The multivariable logistic regression analysis showed that the third and fourth quartiles were independent predictors of ICAS in all the subjects (Q3: OR 1.81, 95% CI 1.39–2.37, Q4: OR 2.29, 95% CI 1.70–3.10) and patients in the fourth quartile had a higher risk for the occurrence of ICAS in stroke group (Q4: OR 2.82, 95% CI 1.79–4.48) (Table 3). To evaluate the correlation between peripheral neutrophil count and ICAS lesions, we further carried out a subgroup analysis. Baseline characteristics of these subjects with and without ICAS are shown in Table 2. In subgroup analysis, the neutrophil counts were significantly higher in subjects with ICAS than those of subjects without ICAS in groups with and without stroke (P <  0.0001 for stroke group, P = 0.0097 for group without stroke) (Fig. 1). The multivariable logistic regression analysis showed that each quartile was associated with the occurrence of ICAS in stroke group (Q2: OR 1.44, 95% CI 1.00–2.08, Q3: OR 1.89, 95% CI 1.26–2.86, Q4: OR 2.82, 95% CI 1.79–4.48), whereas the association in the group without stroke was not significant (Table 3).

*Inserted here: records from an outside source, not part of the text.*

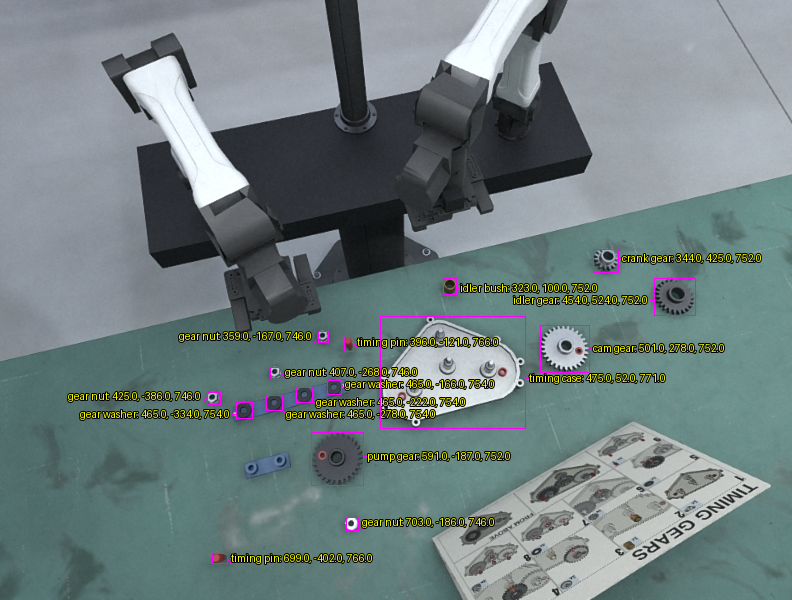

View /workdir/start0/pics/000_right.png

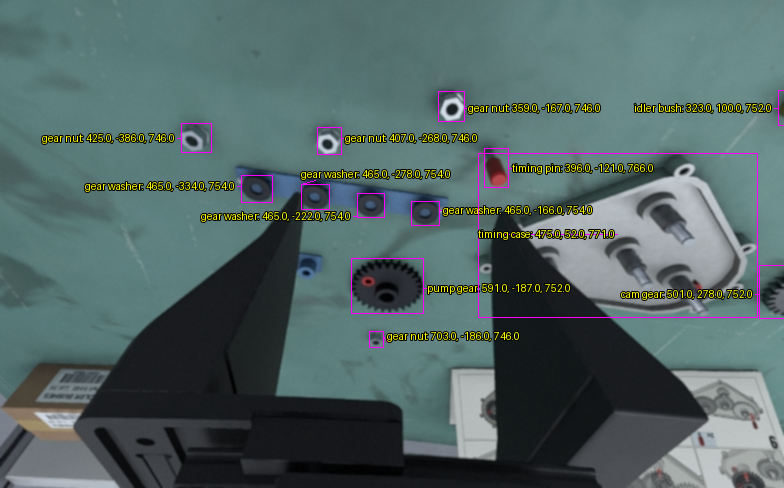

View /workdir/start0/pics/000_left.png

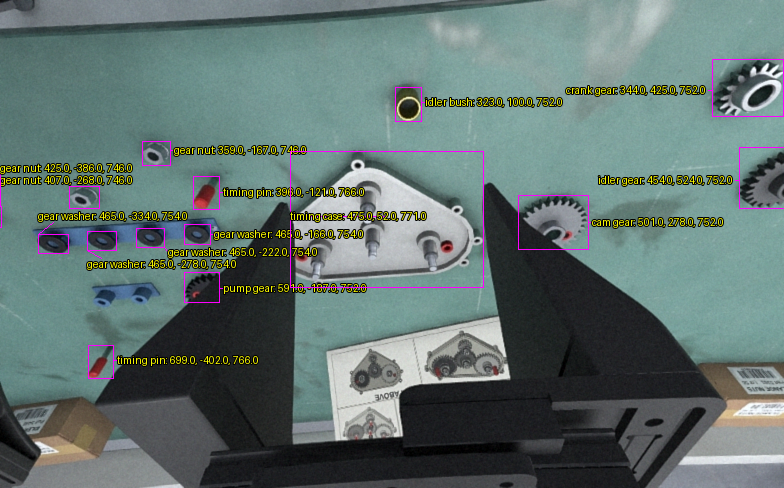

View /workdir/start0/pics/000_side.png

Table 2 Characteristics of the study population in the present study according to stroke and ICAS status
Fig. 1
figure1

The levels of neutrophil count among four groups of participants. *The neutrophil counts were significantly higher in subjects with ICAS than those of subjects without ICAS in groups with and without stroke (P <  0.0001 for stroke group, P = 0.0097 for group without stroke)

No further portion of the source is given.